Commentary

6 questions for former St. Paul Mayor Chris Coleman, CEO of Twin Cities Habitat for Humanity

History of race in housing policy comes into focus

August 18, 2020 6:33 am

We talked to Chris Coleman, president and CEO of Twin Cities Habitat for Humanity and former St. Paul mayor, about the housing landscape and what Habitat has been up to. His answers were edited for space and clarity.

Q: What’s the housing situation look like right now?

Chris Coleman: The housing shortage is dramatic in the community, as are the impacts of that shortage where people don’t have stable, safe places to live, where kids can do their homework and learn remotely, where parents are struggling to hold onto their jobs. It’s just exacerbating the challenge that we’ve known has been out there for decades.

Q: Are we seeing more homeless people than usual?

C.C.: You’re obviously seeing a huge increase in the number of people that are unsheltered homeless. When we built the Dorothy Day facility in downtown St. Paul, it was immediately fully occupied. There is a gigantic crisis, there’s a lack of affordable entry rental housing. But I think that sometimes in dealing with the crisis of the encampments and people all over the Twin Cities sleeping on our streets, we sometimes don’t take a longer-term vision and view of the whole of continuum of affordable housing from sheltering the homeless to homeownership. All parts of that continuum need to be addressed.

Q: What do you see as the biggest threat to housing stability?

C.C.: Before the COVID-19 crisis you had huge numbers of people who were in unstable housing situations because rents were going up. The available stock of affordable housing wasn’t keeping up with need. And again on the homeownership side of things, there aren’t enough of our families that own their own homes: 75% of white families in Minnesota own their own home; less than 25% of African-American families own their own home.

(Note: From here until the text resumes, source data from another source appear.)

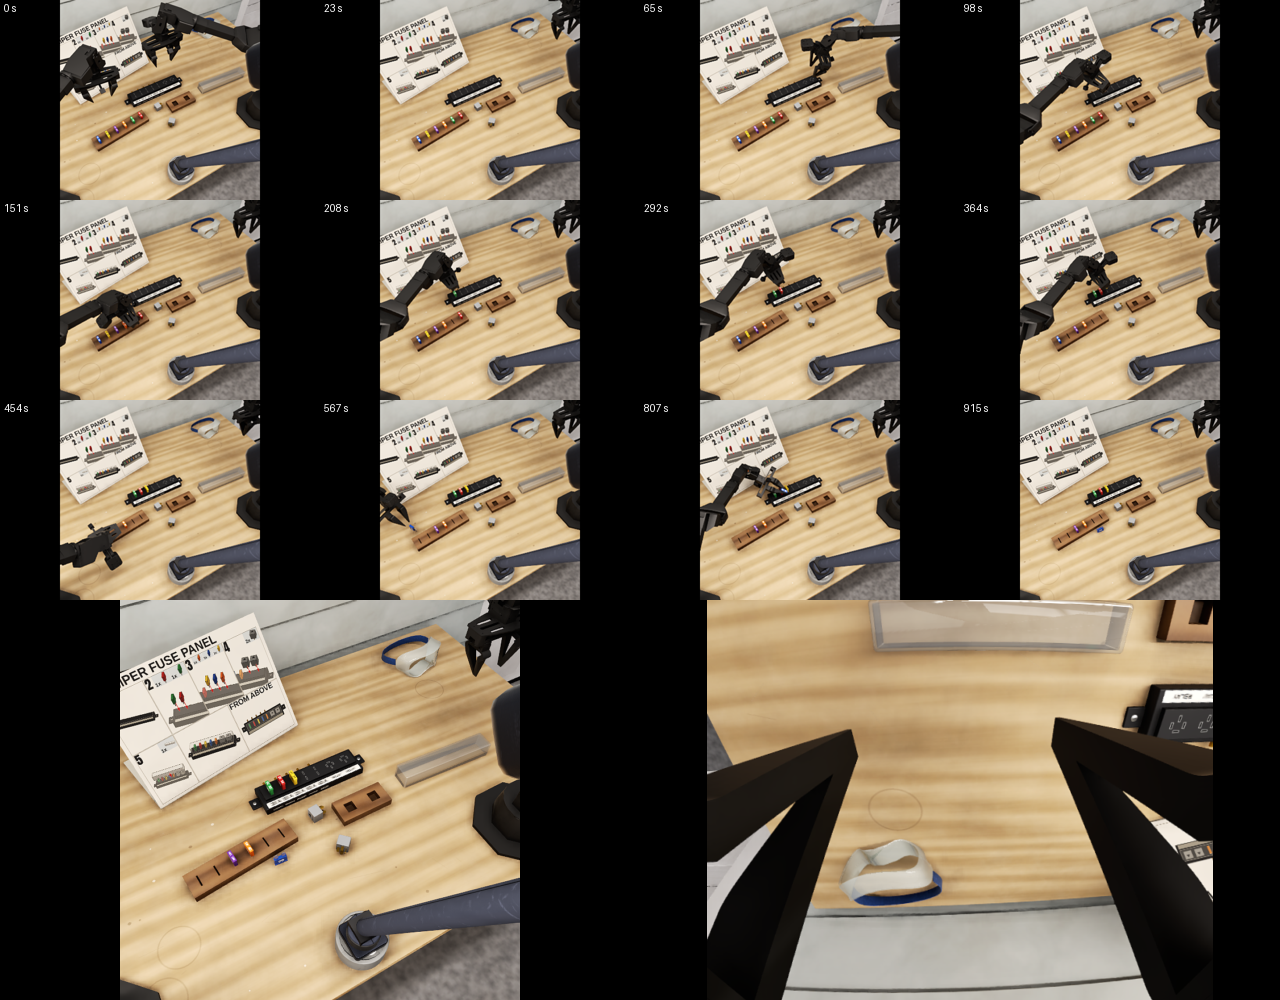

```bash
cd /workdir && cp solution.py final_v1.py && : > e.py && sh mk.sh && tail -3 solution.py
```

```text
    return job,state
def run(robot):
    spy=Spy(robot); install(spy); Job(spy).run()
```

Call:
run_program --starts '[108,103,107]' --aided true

You look at how that reflects through all the other disparities that we have in income, in education, in health care, across the board — the fact that generation after generation of Black and indigenous people of color have been really shut out of the homeownership market. It has created a ripple effect in every other part of our community.

Q: That’s a pretty big gap, yeah?

C.C.: It’s the difference between family wealth and the ability to pass that wealth down to the generations. My parents grew up poor in Frogtown and in Rondo, but after World War II they were able to buy a home on the GI bill and start building that wealth. Those opportunities weren’t provided to soldiers of coloe coming back from World War II because of redlining and restrictive covenantsmm and so you just have this ripple effect that 75 years later is still playing out in our community.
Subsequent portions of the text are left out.